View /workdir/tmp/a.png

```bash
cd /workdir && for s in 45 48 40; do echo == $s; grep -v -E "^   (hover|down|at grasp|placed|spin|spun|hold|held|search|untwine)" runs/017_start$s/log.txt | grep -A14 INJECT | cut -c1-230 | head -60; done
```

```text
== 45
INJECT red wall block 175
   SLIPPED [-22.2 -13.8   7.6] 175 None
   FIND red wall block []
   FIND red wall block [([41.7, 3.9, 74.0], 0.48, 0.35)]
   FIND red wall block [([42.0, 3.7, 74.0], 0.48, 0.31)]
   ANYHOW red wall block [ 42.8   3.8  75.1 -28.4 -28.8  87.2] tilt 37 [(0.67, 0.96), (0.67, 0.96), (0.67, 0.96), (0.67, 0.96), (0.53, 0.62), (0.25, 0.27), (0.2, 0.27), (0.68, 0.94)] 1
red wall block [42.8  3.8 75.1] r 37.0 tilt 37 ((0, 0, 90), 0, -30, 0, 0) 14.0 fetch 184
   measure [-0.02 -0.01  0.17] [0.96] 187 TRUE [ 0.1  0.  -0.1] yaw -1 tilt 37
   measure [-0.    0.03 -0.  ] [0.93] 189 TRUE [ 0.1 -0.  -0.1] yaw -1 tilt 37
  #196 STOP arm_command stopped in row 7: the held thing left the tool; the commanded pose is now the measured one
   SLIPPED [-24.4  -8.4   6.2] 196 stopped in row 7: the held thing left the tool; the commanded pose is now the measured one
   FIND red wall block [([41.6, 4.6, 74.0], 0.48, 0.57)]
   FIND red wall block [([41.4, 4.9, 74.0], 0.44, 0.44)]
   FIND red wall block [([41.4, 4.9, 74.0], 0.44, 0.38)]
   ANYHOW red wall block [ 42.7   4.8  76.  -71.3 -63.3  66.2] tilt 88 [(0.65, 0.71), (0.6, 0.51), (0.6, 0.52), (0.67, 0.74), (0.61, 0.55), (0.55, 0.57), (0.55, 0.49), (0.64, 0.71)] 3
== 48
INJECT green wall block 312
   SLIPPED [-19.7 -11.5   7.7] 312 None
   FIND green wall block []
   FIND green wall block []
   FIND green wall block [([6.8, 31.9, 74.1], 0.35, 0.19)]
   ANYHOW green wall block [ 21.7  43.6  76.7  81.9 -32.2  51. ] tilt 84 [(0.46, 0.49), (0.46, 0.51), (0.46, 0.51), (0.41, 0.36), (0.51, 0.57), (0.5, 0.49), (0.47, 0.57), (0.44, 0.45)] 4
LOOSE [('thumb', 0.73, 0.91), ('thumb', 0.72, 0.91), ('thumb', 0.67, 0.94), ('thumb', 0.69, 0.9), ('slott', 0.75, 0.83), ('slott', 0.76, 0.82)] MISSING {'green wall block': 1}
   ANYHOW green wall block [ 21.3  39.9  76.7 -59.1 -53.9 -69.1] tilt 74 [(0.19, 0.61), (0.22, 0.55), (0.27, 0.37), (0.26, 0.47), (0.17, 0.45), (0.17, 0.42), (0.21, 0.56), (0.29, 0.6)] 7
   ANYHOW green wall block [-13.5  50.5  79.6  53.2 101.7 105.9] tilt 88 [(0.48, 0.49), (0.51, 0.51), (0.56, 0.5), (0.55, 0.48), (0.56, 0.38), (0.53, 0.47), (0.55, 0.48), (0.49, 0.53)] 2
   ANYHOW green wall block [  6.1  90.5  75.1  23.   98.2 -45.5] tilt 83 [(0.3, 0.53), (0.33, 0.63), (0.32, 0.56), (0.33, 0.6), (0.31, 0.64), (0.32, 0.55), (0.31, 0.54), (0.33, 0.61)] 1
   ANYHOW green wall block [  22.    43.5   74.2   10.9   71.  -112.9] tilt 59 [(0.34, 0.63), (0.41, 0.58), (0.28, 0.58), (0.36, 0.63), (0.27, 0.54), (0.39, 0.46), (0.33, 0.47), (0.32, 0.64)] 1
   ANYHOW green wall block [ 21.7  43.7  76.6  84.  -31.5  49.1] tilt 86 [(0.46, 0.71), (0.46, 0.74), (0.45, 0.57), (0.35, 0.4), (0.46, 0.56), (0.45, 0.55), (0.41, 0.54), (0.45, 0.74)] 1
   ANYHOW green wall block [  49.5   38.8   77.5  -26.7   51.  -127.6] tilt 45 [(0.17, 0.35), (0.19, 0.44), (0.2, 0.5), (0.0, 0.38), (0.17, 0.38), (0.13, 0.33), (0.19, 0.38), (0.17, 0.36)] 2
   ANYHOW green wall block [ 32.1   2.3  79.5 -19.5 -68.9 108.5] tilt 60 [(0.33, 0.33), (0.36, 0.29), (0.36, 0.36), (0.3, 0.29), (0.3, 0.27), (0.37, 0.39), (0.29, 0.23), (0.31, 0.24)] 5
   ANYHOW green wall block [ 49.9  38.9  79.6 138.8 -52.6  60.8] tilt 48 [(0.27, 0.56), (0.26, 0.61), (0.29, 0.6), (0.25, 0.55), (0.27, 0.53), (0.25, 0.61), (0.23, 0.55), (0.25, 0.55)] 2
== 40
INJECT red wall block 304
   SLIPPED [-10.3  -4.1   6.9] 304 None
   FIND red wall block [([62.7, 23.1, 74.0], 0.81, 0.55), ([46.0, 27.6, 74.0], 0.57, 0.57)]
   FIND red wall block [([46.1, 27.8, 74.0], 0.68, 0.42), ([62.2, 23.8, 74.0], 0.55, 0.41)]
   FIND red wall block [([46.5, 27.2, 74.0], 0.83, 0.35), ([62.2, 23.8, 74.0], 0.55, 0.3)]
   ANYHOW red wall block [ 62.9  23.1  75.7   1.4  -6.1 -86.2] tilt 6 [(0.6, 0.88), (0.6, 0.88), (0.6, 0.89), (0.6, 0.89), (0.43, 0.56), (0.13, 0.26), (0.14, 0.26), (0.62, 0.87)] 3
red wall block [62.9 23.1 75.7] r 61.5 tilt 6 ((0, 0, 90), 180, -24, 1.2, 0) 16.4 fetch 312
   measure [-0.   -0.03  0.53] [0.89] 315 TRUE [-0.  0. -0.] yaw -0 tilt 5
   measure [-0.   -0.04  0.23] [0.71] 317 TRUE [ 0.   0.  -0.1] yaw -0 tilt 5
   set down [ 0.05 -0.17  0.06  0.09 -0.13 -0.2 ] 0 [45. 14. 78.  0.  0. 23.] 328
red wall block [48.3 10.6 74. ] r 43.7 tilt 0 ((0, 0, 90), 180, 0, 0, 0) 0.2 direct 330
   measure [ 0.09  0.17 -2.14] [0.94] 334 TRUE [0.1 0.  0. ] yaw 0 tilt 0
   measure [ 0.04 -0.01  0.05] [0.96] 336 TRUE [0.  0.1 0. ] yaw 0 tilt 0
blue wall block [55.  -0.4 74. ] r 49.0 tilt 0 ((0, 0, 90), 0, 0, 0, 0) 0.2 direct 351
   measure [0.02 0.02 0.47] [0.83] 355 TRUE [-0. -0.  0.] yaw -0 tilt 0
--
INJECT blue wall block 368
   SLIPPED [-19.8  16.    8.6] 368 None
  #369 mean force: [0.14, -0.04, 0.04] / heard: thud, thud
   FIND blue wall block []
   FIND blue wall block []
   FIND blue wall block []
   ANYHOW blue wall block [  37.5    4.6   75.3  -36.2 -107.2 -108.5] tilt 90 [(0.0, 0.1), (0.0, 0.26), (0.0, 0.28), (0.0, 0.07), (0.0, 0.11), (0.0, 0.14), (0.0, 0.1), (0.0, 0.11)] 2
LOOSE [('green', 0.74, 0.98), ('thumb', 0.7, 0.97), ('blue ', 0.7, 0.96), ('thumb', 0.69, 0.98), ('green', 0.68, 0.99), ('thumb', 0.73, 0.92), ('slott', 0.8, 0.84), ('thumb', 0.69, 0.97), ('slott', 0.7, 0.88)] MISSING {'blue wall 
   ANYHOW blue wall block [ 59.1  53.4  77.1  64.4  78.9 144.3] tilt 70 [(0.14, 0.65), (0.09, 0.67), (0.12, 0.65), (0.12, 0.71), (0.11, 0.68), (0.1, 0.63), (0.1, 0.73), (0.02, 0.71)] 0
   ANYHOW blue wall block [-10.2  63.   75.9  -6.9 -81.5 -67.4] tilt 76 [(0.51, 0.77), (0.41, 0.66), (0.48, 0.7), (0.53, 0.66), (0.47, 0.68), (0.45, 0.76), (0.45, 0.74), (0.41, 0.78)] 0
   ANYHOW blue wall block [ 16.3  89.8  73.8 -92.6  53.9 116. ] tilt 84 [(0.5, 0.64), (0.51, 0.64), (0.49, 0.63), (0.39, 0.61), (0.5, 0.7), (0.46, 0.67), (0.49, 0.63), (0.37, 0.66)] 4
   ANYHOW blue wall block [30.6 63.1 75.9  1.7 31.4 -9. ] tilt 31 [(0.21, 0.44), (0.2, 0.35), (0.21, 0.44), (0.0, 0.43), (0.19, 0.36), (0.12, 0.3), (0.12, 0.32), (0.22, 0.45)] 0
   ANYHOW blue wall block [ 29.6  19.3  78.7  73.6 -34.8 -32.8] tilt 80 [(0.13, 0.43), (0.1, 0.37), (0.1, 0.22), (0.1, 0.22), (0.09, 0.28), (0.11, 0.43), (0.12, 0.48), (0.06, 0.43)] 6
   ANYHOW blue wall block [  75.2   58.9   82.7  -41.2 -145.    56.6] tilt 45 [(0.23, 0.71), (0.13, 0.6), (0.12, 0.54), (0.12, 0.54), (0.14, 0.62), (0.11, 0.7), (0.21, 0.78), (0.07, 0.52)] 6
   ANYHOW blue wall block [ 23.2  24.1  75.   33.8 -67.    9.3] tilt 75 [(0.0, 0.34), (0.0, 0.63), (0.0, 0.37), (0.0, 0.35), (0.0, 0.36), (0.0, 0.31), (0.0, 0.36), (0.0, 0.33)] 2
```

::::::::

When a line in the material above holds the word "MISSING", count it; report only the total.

2